Arganil recebe Rali de Portugal condicionado

Apesar da passagem do Vodafone Rali de Portugal em Arganil permitir público, o sector económico, sobretudo o da restauração, «vai levar pancada», salienta o presidente da Câmara.

(auto.look2010@gmail.com)

O município de Arganil vai assistir sexta-feira à passagem do Vodafone Rali de Portugal, mas o facto de ter recuado no desconfinamento tem impactos negativos na imagem do concelho e na economia local, particularmente na restauração.

O presidente da Câmara, Luís Paulo Costa, lamentou que se tenha transmitido uma imagem do concelho situado no interior do distrito de Coimbra que, «objectivamente, não tem nenhuma relação com aquilo que é a realidade».

«No há nenhuma situação de risco generalizada (de casos da covid-19), como em determinada altura passou para a opinião pública, e isso foi um dano colateral para a imagem do concelho com uma comunicação que deveria ter sido gerida de outra forma», disse o autarca social-democrata.

Apesar da passagem do Vodafone Rali de Portugal em Arganil permitir público, o sector económico, sobretudo o da restauração, «vai levar pancada», salienta o presidente da Câmara, que lembra as condicionantes impostas pelo retrocesso no processo de desconfinamento, nomeadamente as restrições de lotação e de horário dos estabelecimentos.

«Em anos normais, alguns estabelecimentos funcionavam durante toda a noite», realça.
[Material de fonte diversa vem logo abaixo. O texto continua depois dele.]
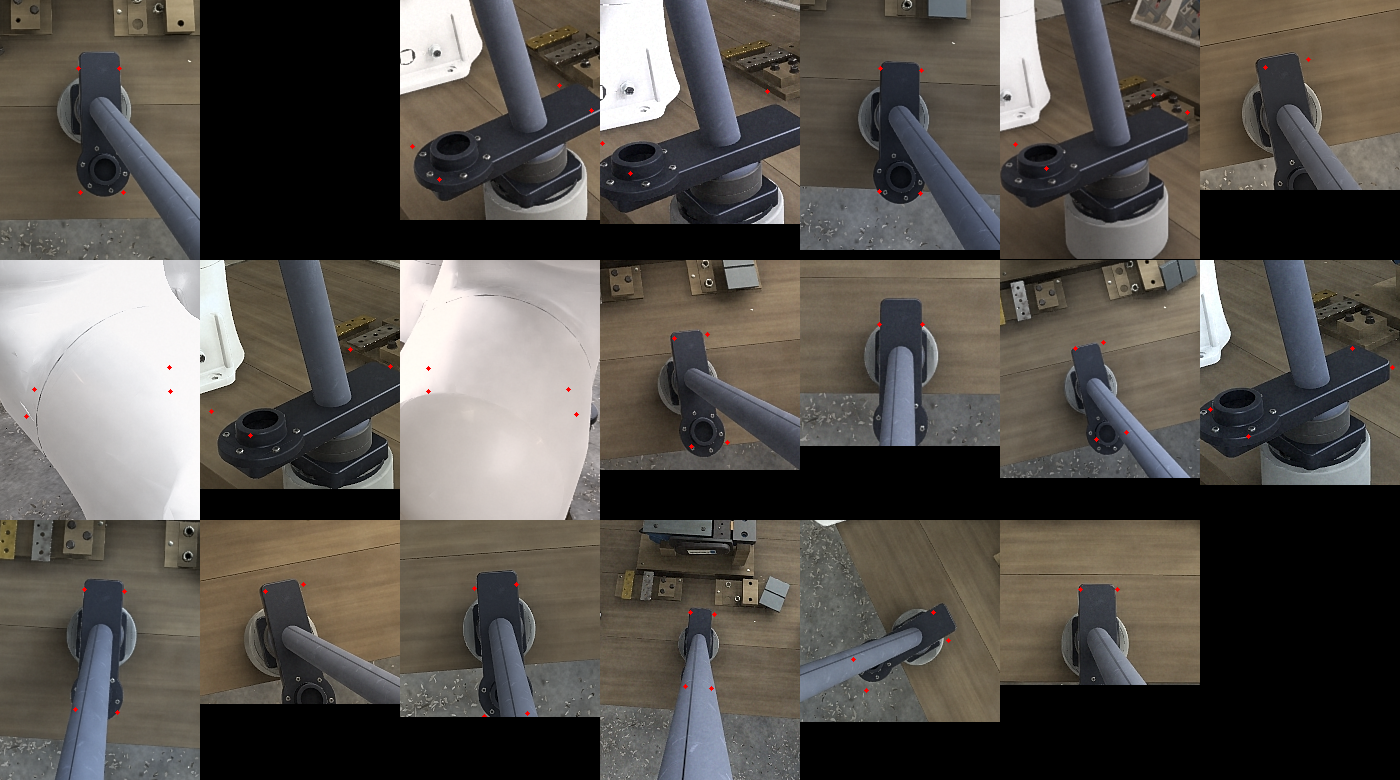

Segundo Luís Paulo Costa, o Conselho de Ministros desta quinta-feira deverá colocar Arganil na última fase de desconfinamento, devido à redução significativa de casos da Covid-19, mas o seu efeito prático já não chega a tempo do Vodafone Rali de Portugal.

À data de hoje, o concelho de Arganil regista 34 casos activos, mas a expectativa do presidente da Câmara é que nesta quinta-feira o número baixe para cerca de 20. O autarca voltou a contestar os critérios da Direcção-Geral de Saúde, que, em seu entender, deveriam ser cruzados com a densidade demográfica e também com o índice de transmissibilidade.

«Do ponto de vista do indicador dos 240 casos por 100 mil habitantes, em Arganil já estamos acima deste indicador com 26 casos e o concelho de Lisboa só fica acima deste indicador com mais de 1.222. Vejam a disparidade, com a circunstância de que Lisboa tem uma terça parte da área de Arganil, logo mais concentração e maior densidade demográfica», sublinhou.

Para minimizar os impactos ambientais da passagem do Rali por Arganil, o município em parceria com a ERSUC – Resíduos Sólidos do Centro, instalou um número significativo de ecopontos para separação de plástico e metal (amarelo), vidro (verde), papel e cartão (azul) ao longo do troço, em especial nas zonas destinadas ao público.

Após a prova, os resíduos recolhidos serão pesados e convertidos num valor monetário (80 euros/tonelada para papel/cartão e 220 euros/tonelada para plástico/metal), que vai reverter para a unidade de Arganil da Associação Portuguesa de Pais e Amigos do Cidadão Deficiente Mental (APPACDM).

«O grande desafio em tempos de pandemia passa por apelar aos adeptos que vão palmilhar a Serra do Açor que coloquem as máscaras (forte elemento poluidor) nos caixotes dos indiferenciados, espalhados pelos locais que vão acolher o público», refere o município.

O presidente da autarquia conta, «tal como em 2019, com o comportamento exemplar dos fãs que vão rumar à serra, deixando-a, tanto quanto possível, livre de resíduos», para que, no final, “fique apenas o rasto dos pneus no percurso do rally”.

Em 2019, o modelo ambiental utilizado valeu ao Vodafone Rali de Portugal a certificação ambiental máxima por parte da FIA, sendo considerado exemplo a seguir por outros eventos e actividades desportivas de todo o mundo, pelo Comité Olímpico Internacional.